Immigration activist Renata Teodoro, who came here from Brazil as a child, studied the tactics of the civil rights movement and incorporated them into her own activism. The Boston resident has long been a proponent of granting legal status to immigrants who, like her, were brought to the U.S. as children.

The Civil Rights movement, she said, humanized the issues of the day, and by doing so, “that changed the culture, that’s what changed a lot of hearts and minds.”

While the United States has its roots in being a welcoming place for immigrants, that hasn’t always been the case. As a wave of new arrivals flooded U.S. shores in the late 19th and early 20th centuries, but a movement to restrict who was allowed into the country took hold as well.

In 1882, Congress enacted the Chinese Exclusion Act, the first major federal law to put immigration limits in place and the only one in American history aimed at a specific nationality. It came into being in response to fears, primarily on the West Coast, that an influx of Chinese immigrants was weakening economic conditions and lowering wages. It was extended in 1902.

Other laws followed, like the Immigration Act of 1917, which created an “Asiatic Barred Zone” to restrict immigration from that part of the world, and the Emergency Quota Act of 1921, which limited the number of immigrants from any country to 3 percent of those people from that country who had been living in the United States as of 1910.

The 1924 Immigration Act capped the number of immigrants from a particular country at 2 percent of the population of that country already living in the United States in 1890. That favored immigrants from northern and western European countries like Great Britain over immigrants from southern and eastern European countries like Italy.

It also prevented any immigrant ineligible for citizenship from coming to America. Since laws already on the books prohibited people of any Asian origin from becoming citizens, they were barred entry.
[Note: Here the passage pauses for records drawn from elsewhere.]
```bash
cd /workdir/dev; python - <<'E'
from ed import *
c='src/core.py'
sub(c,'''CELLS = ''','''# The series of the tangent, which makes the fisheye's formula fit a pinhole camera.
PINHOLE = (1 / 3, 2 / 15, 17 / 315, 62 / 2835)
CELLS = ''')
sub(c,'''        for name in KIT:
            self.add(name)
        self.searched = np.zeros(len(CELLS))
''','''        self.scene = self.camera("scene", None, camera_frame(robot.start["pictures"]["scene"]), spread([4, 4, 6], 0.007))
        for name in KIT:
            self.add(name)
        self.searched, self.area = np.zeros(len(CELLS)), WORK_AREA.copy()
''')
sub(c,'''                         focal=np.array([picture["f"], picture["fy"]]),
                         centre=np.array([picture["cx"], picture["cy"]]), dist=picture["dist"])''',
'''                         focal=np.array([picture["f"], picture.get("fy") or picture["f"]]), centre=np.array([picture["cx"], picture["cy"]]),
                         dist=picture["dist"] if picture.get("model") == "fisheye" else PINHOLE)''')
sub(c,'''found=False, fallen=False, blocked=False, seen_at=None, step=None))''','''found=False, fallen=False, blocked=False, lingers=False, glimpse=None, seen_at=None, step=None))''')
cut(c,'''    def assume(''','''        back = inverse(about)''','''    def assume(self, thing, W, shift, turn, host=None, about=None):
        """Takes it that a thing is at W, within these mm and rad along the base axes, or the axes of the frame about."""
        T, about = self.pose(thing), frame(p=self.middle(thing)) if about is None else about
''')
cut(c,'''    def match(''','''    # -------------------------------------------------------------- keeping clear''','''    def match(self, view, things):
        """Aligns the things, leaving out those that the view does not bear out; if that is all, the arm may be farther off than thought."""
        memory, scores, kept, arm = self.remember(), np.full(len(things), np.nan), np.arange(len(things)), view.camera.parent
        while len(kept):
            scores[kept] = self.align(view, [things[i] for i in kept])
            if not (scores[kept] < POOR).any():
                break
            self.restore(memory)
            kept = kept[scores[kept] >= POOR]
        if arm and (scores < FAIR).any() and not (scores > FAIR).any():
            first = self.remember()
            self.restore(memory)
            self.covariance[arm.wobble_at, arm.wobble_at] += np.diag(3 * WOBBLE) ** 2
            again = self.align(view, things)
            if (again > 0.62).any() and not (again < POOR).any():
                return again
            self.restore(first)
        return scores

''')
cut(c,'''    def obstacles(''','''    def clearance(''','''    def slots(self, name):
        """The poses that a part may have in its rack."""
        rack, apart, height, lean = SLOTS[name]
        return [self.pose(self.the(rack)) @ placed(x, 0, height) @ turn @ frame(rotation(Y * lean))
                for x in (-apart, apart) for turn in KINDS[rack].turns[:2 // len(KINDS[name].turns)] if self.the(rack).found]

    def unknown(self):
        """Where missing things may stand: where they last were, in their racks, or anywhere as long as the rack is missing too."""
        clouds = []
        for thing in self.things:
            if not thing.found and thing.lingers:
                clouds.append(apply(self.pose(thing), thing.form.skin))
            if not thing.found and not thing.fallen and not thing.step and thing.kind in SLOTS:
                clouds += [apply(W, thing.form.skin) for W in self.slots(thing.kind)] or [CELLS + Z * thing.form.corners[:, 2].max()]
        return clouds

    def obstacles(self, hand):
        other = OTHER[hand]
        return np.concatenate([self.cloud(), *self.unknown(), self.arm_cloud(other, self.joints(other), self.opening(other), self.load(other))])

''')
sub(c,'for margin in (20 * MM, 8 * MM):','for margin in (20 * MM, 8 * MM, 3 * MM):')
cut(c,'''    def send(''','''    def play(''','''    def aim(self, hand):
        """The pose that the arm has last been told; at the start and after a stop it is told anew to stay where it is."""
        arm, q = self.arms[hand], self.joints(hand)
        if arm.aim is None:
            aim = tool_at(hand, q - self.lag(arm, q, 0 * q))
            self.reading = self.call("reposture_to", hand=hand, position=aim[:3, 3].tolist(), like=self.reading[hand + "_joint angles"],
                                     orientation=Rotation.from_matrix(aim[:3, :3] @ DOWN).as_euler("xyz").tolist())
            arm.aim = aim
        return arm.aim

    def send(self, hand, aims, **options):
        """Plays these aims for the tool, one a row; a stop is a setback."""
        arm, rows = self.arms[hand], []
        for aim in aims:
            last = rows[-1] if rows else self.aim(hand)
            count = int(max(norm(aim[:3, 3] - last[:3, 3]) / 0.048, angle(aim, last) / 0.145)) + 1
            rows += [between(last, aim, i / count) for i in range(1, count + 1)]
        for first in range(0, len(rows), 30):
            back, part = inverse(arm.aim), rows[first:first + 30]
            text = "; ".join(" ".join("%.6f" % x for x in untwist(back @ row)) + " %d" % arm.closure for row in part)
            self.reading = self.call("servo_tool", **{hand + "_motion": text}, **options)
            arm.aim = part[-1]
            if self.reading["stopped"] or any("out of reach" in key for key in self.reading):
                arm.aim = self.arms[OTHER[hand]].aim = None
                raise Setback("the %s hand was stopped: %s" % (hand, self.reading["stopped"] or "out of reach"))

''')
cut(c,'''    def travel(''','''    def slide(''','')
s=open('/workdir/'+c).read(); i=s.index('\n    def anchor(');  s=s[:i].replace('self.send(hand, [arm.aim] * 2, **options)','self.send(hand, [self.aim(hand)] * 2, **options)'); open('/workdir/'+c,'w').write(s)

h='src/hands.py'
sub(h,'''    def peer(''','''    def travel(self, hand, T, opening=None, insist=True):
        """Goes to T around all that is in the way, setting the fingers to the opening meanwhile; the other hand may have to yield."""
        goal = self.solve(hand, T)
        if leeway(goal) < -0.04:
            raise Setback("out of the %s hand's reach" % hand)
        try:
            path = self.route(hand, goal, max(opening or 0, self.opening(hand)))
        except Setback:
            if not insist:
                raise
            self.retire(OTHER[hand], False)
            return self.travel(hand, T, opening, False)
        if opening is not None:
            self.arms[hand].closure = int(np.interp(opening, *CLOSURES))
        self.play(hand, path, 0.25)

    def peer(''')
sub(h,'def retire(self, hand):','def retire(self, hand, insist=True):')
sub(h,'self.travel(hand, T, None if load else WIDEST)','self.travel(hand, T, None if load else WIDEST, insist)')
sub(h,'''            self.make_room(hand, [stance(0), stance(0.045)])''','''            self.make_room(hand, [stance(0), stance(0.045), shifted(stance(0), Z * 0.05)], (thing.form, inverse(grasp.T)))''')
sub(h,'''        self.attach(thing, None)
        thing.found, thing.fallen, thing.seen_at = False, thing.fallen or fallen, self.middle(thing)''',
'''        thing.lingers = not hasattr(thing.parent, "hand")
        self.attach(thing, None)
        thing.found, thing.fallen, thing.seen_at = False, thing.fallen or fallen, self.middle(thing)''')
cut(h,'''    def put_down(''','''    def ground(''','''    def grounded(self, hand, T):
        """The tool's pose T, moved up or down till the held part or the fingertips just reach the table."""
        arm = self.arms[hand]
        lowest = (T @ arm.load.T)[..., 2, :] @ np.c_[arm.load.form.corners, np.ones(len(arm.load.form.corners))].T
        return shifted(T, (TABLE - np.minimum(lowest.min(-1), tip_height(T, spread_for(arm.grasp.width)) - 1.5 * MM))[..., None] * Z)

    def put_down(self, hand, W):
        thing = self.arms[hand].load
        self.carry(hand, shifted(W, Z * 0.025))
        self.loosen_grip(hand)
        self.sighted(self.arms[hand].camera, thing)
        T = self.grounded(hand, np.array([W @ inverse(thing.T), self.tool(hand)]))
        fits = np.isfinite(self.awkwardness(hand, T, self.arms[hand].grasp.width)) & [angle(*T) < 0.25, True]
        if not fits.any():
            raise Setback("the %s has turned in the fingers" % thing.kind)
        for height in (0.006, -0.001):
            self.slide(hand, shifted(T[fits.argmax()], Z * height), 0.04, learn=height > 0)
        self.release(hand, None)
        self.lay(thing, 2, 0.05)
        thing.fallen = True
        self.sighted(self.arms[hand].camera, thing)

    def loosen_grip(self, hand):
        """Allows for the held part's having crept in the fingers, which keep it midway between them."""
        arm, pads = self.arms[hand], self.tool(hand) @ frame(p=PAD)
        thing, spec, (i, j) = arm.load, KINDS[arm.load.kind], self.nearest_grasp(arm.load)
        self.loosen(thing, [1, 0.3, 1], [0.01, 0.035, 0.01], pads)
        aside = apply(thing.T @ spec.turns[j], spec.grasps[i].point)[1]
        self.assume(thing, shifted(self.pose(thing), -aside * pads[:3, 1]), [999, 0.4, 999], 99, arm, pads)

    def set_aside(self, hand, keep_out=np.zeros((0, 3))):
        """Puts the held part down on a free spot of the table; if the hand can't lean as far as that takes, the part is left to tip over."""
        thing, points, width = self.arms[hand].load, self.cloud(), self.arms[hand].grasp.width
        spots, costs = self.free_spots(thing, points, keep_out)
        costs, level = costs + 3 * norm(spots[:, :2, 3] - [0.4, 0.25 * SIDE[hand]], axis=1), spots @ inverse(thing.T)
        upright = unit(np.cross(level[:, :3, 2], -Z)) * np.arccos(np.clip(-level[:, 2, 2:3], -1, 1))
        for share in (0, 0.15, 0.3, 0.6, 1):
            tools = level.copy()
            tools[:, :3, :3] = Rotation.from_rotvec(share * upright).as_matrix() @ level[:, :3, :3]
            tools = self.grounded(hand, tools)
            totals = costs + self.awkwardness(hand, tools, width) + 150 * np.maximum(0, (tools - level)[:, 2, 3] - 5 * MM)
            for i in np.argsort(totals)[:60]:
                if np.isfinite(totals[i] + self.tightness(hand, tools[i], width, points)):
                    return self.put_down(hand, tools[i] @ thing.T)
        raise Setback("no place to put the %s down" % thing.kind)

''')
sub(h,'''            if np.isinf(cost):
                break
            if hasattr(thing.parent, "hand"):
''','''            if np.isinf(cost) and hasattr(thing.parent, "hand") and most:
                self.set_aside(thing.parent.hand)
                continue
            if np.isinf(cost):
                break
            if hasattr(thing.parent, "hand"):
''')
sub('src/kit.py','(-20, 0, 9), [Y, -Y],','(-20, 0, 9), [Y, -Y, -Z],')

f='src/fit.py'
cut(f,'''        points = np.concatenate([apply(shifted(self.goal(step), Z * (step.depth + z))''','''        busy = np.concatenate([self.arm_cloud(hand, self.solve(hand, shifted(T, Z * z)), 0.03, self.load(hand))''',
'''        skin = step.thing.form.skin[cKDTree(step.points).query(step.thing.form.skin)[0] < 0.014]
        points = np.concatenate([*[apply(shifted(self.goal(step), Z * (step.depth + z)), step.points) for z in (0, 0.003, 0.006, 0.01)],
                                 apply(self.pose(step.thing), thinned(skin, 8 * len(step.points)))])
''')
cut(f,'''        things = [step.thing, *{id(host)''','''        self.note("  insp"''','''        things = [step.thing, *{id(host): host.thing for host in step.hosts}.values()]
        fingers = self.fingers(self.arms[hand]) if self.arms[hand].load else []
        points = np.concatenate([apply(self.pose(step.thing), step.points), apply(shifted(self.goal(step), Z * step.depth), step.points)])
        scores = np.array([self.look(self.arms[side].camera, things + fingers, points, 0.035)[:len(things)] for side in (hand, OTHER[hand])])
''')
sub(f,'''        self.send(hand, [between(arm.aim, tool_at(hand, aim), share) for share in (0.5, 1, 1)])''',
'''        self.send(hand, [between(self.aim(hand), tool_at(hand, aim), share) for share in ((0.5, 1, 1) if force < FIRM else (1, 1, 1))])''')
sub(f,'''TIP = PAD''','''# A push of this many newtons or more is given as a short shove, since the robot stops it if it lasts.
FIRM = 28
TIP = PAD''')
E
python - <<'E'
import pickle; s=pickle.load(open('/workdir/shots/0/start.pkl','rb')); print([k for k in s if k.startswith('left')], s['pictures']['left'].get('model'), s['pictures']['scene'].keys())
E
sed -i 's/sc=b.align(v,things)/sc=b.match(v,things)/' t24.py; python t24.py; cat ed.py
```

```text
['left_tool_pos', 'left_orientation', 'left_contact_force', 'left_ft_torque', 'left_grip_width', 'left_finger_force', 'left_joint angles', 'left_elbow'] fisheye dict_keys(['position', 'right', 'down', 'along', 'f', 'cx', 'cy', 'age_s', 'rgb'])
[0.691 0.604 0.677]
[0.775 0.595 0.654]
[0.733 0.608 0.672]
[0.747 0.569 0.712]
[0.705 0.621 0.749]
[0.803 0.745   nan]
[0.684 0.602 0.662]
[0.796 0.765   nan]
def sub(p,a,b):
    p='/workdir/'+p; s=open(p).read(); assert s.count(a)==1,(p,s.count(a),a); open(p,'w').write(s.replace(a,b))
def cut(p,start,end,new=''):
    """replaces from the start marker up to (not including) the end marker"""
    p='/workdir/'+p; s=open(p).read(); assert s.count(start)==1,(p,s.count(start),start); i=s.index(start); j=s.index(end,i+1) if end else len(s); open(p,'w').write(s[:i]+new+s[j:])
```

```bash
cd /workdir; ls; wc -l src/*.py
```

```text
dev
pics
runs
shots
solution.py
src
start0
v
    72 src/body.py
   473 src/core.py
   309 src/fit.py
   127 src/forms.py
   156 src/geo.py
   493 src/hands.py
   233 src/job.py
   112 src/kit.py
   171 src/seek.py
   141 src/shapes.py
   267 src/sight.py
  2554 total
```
The law was revised in 1952, but kept the quota system based on country of origin in the U.S. population and only allowed low quotas to Asian nations.

The American children of Italian and other European immigrants saw that law “as a slur against their own status” and fought for the system to be changed, said Mae Ngai, professor of history and Asian American studies at Columbia University. In fighting for change, they looked to the civil rights movement.

The political leaders who agreed with them saw it in the same terms, as a change needed for equality’s sake, as well as to be responsive to shifting relationships with nations around the world.

Speaking to the American Committee on Italian Migration in June 1963, President John F. Kennedy cited the “nearly intolerable” plight of those who had family members in other countries who wanted to come to the U.S. and could be useful citizens, but were being blocked by “the inequity and maldistribution of the quota numbers.”

Two years later, in signing into law a replacement system that established a uniform number of people allowed entry to the United States despite national origin, President Lyndon B. Johnson said it would correct “a cruel and enduring wrong in the conduct of the American nation.”

Stephen Klineberg, sociology professor at Rice University in Houston, said the civil rights movement “was the main force that made that viciously racist law come to be perceived as intolerable,” precisely because it raised questions about fairness and equality.